In an Indiana investigation, police similarly obtained an arrest warrant based only upon an assertion that the detective “viewed the footage and utilized the Clearview AI software to positively identify the female suspect.” No additional confirmatory investigation was conducted.

But even when police do conduct additional investigative steps, those steps often exacerbate and compound the unreliability of face recognition searches. This is a particular problem when police move directly from a facial recognition result to a witness identification procedure, such as a photographic lineup.

Face recognition technology is designed to generate a list of faces that are similar to the suspect’s image, but often will not actually be a match. When police think they have a match, they frequently ask a witness who saw the suspect to view a photo lineup consisting of the image derived from the face recognition search, plus five “filler” photos of other people. Photo lineups have long been known to carry a high risk of misidentification. The addition of face recognition-generated images only makes it worse. Because the face recognition-generated image is likely to appear more similar to the suspect than the filler photos, there is a heightened chance that a witness will mistakenly choose that image out of the lineup, even though it is not a true match.

This problem has contributed to known cases of wrongful arrests, including the arrests of Porcha Woodruff, Michael Oliver, and Robert Williams by Detroit police (the ACLU represents Mr. Williams in a wrongful arrest lawsuit). In these cases, police obtained an arrest warrant based solely on the combination of a false match from face recognition technology; and a false identification from a witness viewing a photo lineup that was constructed around the face recognition lead and five filler photos. Each of the witnesses chose the face recognition-derived false match, instead of deciding that the suspect did not, in fact, appear in the lineup.

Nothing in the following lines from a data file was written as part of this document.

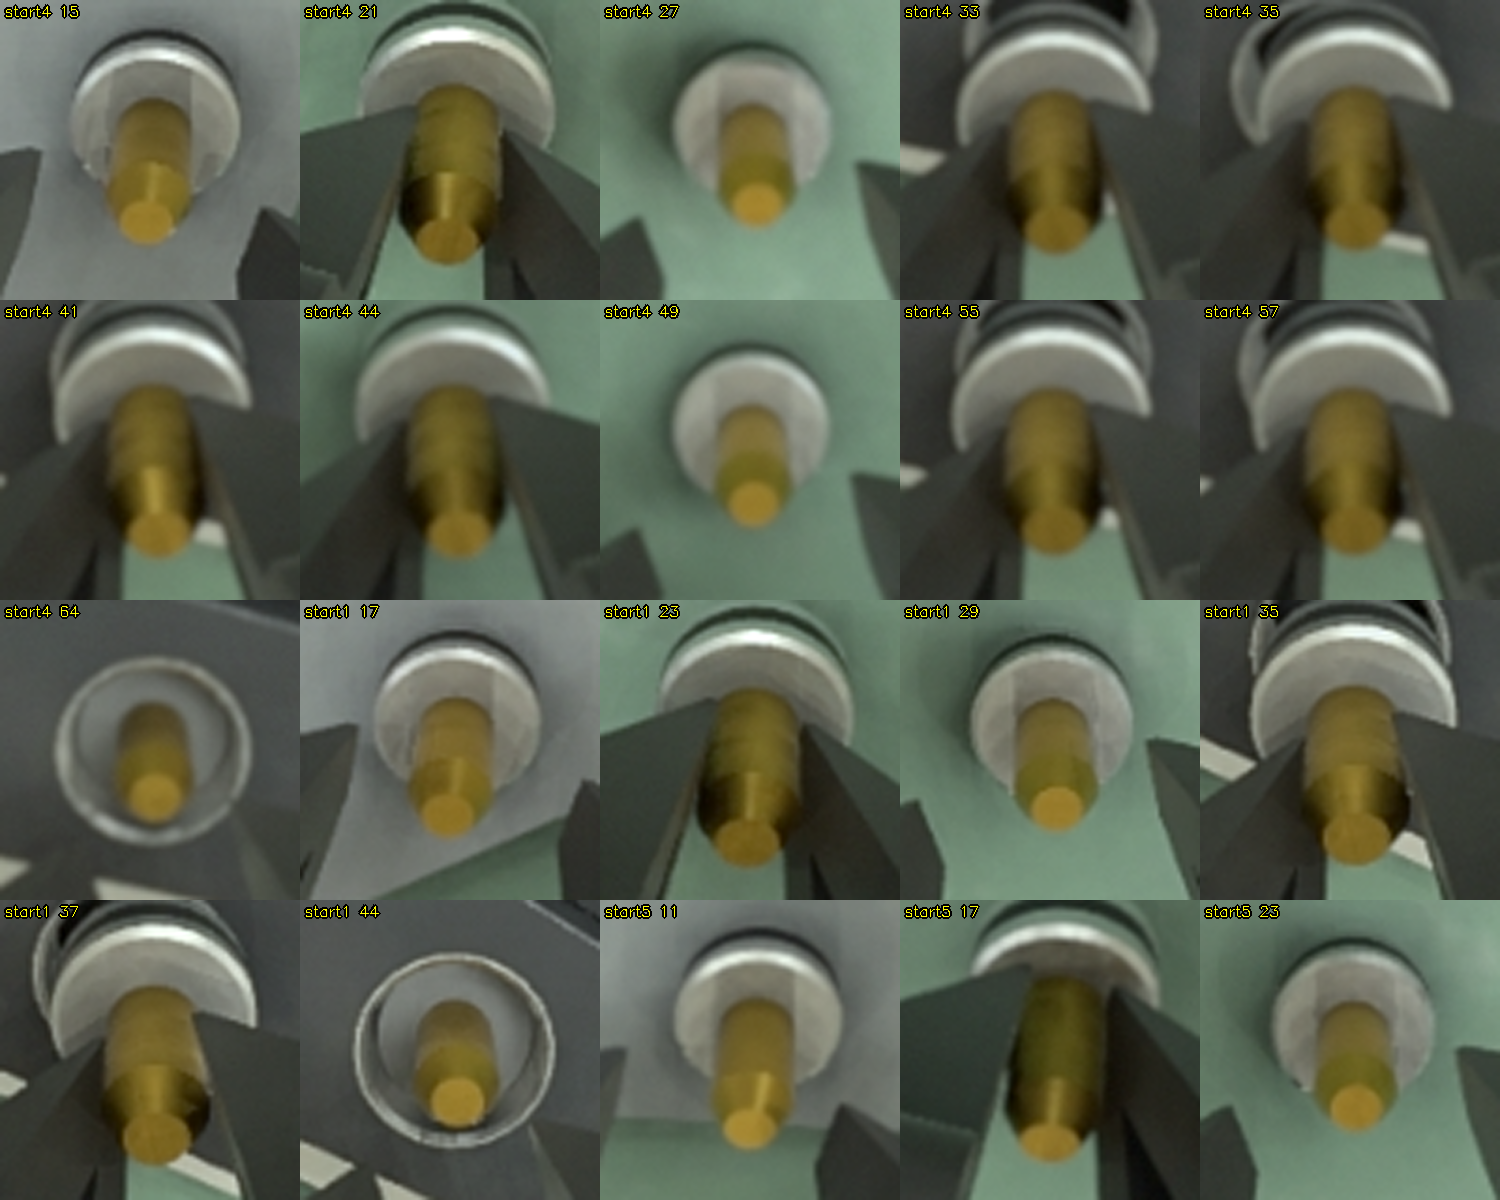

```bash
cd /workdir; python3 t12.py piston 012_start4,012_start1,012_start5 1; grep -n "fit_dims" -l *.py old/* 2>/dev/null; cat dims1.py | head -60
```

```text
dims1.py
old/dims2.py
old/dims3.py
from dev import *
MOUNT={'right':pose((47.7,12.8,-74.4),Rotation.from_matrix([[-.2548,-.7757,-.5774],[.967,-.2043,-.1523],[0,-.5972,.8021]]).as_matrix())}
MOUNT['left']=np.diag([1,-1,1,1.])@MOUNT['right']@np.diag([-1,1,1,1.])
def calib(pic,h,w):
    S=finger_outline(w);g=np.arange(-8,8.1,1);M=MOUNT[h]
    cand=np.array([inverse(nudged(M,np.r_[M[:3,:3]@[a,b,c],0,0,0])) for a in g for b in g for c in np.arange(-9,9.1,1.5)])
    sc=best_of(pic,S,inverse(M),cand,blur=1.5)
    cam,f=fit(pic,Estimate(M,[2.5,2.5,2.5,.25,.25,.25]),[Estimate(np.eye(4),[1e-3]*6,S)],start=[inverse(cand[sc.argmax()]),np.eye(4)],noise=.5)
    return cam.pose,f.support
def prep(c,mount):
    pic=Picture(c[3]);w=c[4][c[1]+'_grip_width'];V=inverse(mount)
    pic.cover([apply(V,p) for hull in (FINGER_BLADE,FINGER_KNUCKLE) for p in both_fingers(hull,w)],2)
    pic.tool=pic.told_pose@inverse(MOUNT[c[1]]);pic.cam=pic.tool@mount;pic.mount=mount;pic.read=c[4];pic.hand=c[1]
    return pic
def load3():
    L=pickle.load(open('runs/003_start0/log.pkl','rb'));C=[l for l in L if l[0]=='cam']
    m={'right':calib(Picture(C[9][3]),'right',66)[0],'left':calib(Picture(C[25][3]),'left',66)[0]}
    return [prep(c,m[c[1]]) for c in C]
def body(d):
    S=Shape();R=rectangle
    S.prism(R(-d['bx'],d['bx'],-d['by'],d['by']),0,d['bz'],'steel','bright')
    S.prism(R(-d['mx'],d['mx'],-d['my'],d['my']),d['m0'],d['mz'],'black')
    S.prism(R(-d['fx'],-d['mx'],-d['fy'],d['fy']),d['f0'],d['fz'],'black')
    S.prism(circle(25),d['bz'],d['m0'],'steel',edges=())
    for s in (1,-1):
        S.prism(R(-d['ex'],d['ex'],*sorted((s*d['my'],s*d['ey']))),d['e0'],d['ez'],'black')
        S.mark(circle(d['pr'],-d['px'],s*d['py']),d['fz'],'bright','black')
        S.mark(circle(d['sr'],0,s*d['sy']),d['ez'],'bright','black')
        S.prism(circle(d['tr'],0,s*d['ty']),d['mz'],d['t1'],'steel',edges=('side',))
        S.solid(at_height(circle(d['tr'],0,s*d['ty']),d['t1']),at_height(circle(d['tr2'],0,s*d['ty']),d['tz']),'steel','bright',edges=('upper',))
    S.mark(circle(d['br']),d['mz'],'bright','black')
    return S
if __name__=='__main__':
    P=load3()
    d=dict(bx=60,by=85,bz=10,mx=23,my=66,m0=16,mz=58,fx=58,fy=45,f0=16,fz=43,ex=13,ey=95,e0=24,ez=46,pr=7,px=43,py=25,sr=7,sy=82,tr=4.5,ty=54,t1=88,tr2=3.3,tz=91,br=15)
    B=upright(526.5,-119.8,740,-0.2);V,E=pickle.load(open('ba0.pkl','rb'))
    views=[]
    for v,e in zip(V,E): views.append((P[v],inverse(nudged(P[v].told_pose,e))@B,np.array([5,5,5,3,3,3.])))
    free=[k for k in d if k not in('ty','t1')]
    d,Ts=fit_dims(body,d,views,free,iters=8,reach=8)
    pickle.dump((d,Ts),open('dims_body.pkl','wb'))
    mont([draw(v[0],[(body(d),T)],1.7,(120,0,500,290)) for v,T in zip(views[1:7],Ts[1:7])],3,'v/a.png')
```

A lawsuit filed earlier this year in Texas alleges that a similar series of failures led to the wrongful arrest of Harvey Eugene Murphy Jr. by Houston police. And in New Jersey, police wrongfully arrested Nijeer Parks in 2019 after face recognition technology incorrectly flagged him as a likely match to a shoplifting suspect. An officer who had seen the suspect (before he fled) viewed the face recognition result, and said he thought it matched his memory of the suspect’s face.

After the Detroit Police Department’s third wrongful arrest from face recognition technology became public last year, Detroit’s chief of police acknowledged the problem of erroneous face recognition results tainting subsequent witness identifications. He explained that by moving straight from face recognition result to lineup, “it is possible to taint the photo lineup by presenting a person who looks most like the suspect” but is not in fact the suspect. The Department’s policy, merely telling police that they should conduct “further investigation,” had not stopped police from engaging in this bad practice.

Because police have repeatedly proved unable or unwilling to follow face recognition searches with adequate independent investigation, police access to the technology must be strictly curtailed — and the best way to do this is through strong bans. More than 20 jurisdictions across the country, from Boston, to Pittsburgh, to San Francisco, have done just that, barring police from using this dangerous technology.

Boilerplate warnings have proven ineffective. Whether these warnings fail because of human cognitive bias toward trusting computer outputs, poor police training, incentives to quickly close cases, implicit racism, lack of consequences, the fallibility of witness identifications, or other factors, we don’t know. But if the experience of known wrongful arrests teaches us anything, it is that such warnings are woefully inadequate to protect against abuse.